Do they ever come back to stamp and roar & titter & wave
ghostly bits of lace as they did 86 years ago? And what of the
other people who have lived & worked in the department? As
I sat outside the door of the Linacre Professor of Zoology, I
thought of the long line of illustrious Linacre Professors who
had walked or shambled or strode or crept, each according to his
fashion, past the telephone, long before telephones were invented.
Do the giants of past biology ever come back?'
In October he met Dr Oleg Polunin, the botanist again. It transpired
Polunin had built a shack in the woods at the very back of a sizeable
estate abutting Shotover Common. He was not going to be in Oxford
for two or three years so he offered it to Jock. Though five
miles out of Oxford, this was ideal. It was a place where my
presence, when I finally arrived, would not be advertised. He
moved into it on October 28th. There was an indescribable amount
of mess to clean up. Ivan had a notable aversion to cleaning
anything and over a considerable period a rubbish haul of almost
explosive artistry had accumulated. Jock decided to keep one
souvenir of the haul - two bottles in which were preserved human
foetuses three or four months old - 'A deterrent to boring guests'
he said, arranging them strategically on a shelf near the door.
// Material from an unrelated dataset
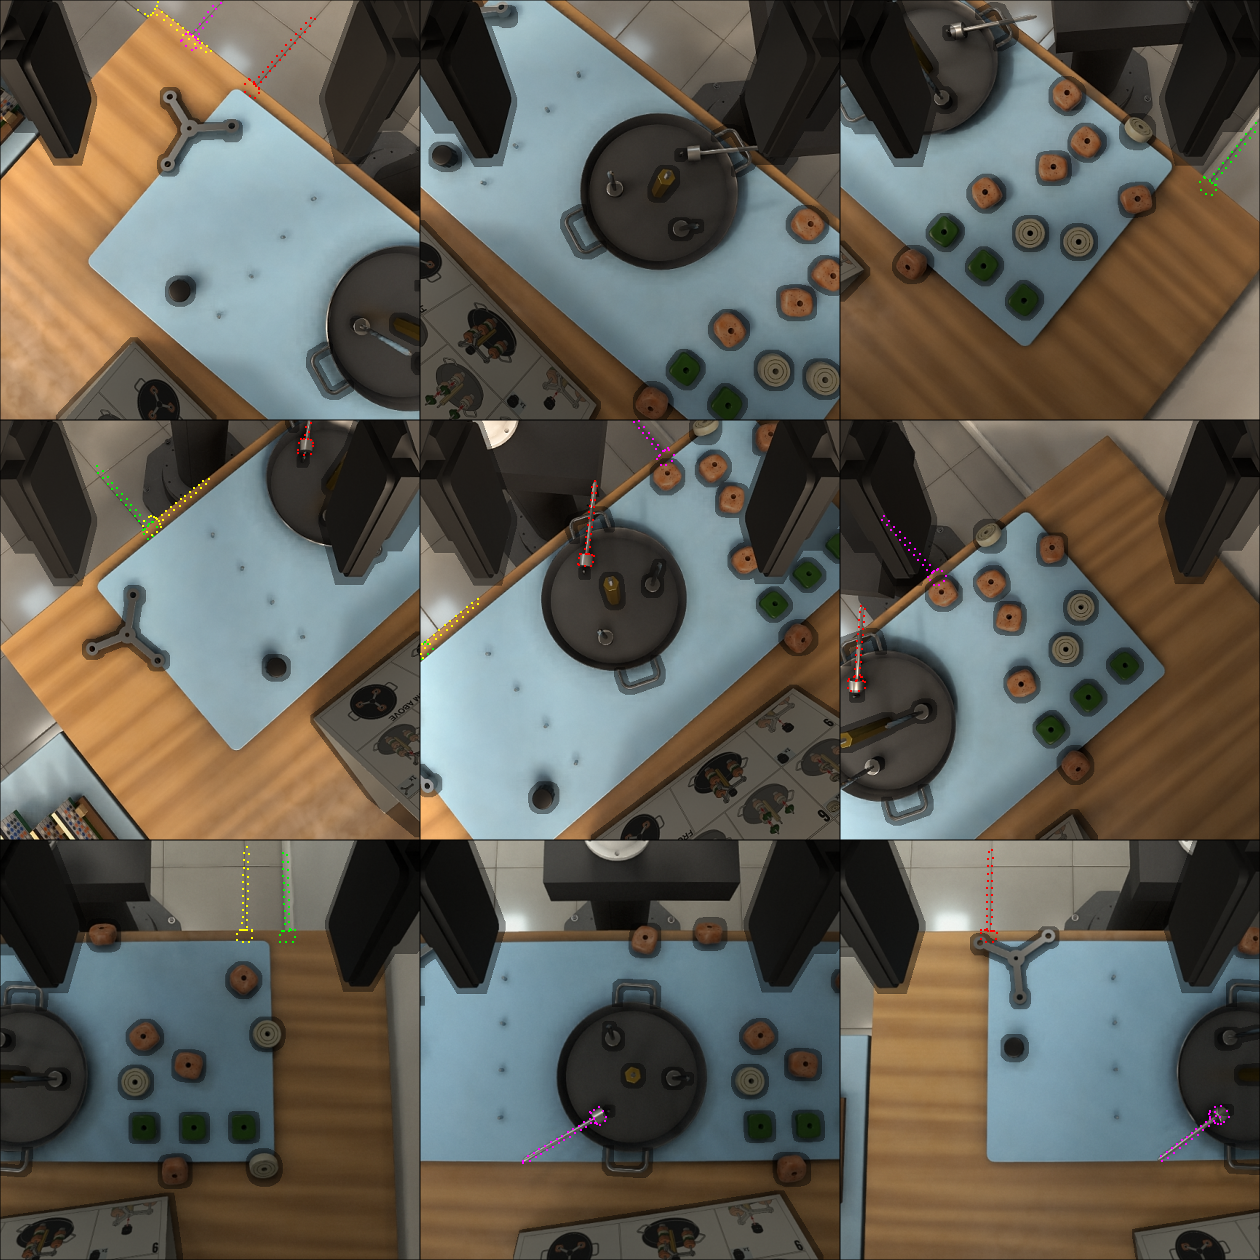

Meantime he was working hard in the laboratory and at other things.
On November 14th he accepted the leadership of the Oxford University
Exploration Club's forthcoming summer vacation expedition to Jan
Mayen the following year. He had been interested in the wild,
lonely island with its volcanic crater poking out of the Arctic
Sea ever since he was on Spitzbergen in 1937 and Tollner told
him of his adventures there during the Polar year of 1932. For
three weeks he had refused to go, knowing it would interfere with
work on his Doctorate, but they had no one with Arctic experience,
so finally he agreed if he could find a physiological investigation
or two which could be included under his thesis title. The problem
of 'non-breeding' in the Arctic was one, and possibly Arctic migration.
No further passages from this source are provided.